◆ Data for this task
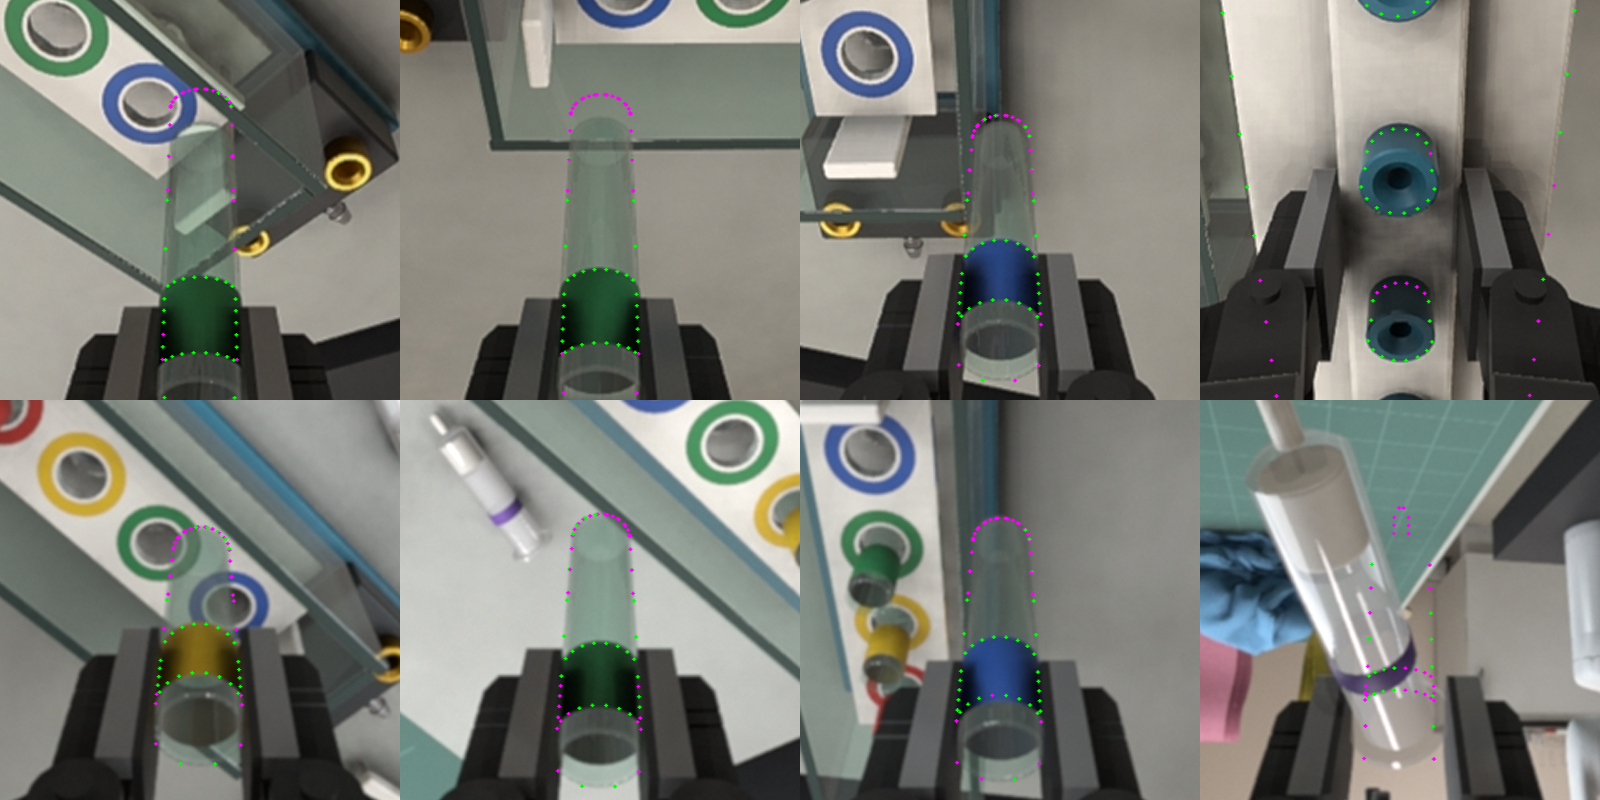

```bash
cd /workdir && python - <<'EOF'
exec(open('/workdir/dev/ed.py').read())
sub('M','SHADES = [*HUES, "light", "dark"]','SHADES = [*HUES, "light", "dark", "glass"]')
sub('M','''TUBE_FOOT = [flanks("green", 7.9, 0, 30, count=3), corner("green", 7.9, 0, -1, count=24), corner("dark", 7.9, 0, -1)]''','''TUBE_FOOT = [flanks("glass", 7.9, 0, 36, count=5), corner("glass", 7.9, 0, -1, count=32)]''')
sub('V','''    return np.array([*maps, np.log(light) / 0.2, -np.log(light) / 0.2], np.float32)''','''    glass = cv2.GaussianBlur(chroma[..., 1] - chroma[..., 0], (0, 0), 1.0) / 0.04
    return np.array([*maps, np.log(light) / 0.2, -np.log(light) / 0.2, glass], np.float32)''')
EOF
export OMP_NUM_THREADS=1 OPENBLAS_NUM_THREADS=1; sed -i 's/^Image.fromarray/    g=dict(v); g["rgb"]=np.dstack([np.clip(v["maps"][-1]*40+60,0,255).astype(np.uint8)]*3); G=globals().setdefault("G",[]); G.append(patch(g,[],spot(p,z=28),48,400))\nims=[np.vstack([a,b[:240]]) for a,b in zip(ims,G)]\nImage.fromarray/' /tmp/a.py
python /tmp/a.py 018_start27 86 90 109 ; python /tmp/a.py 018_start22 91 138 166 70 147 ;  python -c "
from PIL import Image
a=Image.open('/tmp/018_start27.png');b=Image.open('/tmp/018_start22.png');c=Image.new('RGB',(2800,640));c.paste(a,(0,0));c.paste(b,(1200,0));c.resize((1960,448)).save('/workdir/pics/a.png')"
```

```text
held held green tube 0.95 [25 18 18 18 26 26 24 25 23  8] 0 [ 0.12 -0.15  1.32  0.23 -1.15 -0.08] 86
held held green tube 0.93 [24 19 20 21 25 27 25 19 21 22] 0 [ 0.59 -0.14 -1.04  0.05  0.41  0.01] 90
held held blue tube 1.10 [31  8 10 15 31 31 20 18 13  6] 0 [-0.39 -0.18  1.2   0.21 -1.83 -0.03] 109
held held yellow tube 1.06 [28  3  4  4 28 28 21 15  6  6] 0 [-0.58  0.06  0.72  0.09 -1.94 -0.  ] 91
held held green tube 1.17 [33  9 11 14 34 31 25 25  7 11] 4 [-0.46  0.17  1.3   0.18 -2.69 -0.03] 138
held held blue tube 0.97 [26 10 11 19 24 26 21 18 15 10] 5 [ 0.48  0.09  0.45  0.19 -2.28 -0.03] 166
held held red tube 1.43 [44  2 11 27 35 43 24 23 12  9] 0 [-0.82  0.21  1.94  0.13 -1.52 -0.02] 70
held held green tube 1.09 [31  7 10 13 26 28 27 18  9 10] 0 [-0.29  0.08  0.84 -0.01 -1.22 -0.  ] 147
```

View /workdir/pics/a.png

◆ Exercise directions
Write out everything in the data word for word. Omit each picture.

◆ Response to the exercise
```bash
cd /workdir && python - <<'EOF'
exec(open('/workdir/dev/ed.py').read())
sub('M','SHADES = [*HUES, "light", "dark"]','SHADES = [*HUES, "light", "dark", "glass"]')
sub('M','''TUBE_FOOT = [flanks("green", 7.9, 0, 30, count=3), corner("green", 7.9, 0, -1, count=24), corner("dark", 7.9, 0, -1)]''','''TUBE_FOOT = [flanks("glass", 7.9, 0, 36, count=5), corner("glass", 7.9, 0, -1, count=32)]''')
sub('V','''    return np.array([*maps, np.log(light) / 0.2, -np.log(light) / 0.2], np.float32)''','''    glass = cv2.GaussianBlur(chroma[..., 1] - chroma[..., 0], (0, 0), 1.0) / 0.04
    return np.array([*maps, np.log(light) / 0.2, -np.log(light) / 0.2, glass], np.float32)''')
EOF
export OMP_NUM_THREADS=1 OPENBLAS_NUM_THREADS=1; sed -i 's/^Image.fromarray/    g=dict(v); g["rgb"]=np.dstack([np.clip(v["maps"][-1]*40+60,0,255).astype(np.uint8)]*3); G=globals().setdefault("G",[]); G.append(patch(g,[],spot(p,z=28),48,400))\nims=[np.vstack([a,b[:240]]) for a,b in zip(ims,G)]\nImage.fromarray/' /tmp/a.py
python /tmp/a.py 018_start27 86 90 109 ; python /tmp/a.py 018_start22 91 138 166 70 147 ;  python -c "
from PIL import Image
a=Image.open('/tmp/018_start27.png');b=Image.open('/tmp/018_start22.png');c=Image.new('RGB',(2800,640));c.paste(a,(0,0));c.paste(b,(1200,0));c.resize((1960,448)).save('/workdir/pics/a.png')"
```

```text
held held green tube 0.95 [25 18 18 18 26 26 24 25 23  8] 0 [ 0.12 -0.15  1.32  0.23 -1.15 -0.08] 86
held held green tube 0.93 [24 19 20 21 25 27 25 19 21 22] 0 [ 0.59 -0.14 -1.04  0.05  0.41  0.01] 90
held held blue tube 1.10 [31  8 10 15 31 31 20 18 13  6] 0 [-0.39 -0.18  1.2   0.21 -1.83 -0.03] 109
held held yellow tube 1.06 [28  3  4  4 28 28 21 15  6  6] 0 [-0.58  0.06  0.72  0.09 -1.94 -0.  ] 91
held held green tube 1.17 [33  9 11 14 34 31 25 25  7 11] 4 [-0.46  0.17  1.3   0.18 -2.69 -0.03] 138
held held blue tube 0.97 [26 10 11 19 24 26 21 18 15 10] 5 [ 0.48  0.09  0.45  0.19 -2.28 -0.03] 166
held held red tube 1.43 [44  2 11 27 35 43 24 23 12  9] 0 [-0.82  0.21  1.94  0.13 -1.52 -0.02] 70
held held green tube 1.09 [31  7 10 13 26 28 27 18  9 10] 0 [-0.29  0.08  0.84 -0.01 -1.22 -0.  ] 147
```

View /workdir/pics/a.png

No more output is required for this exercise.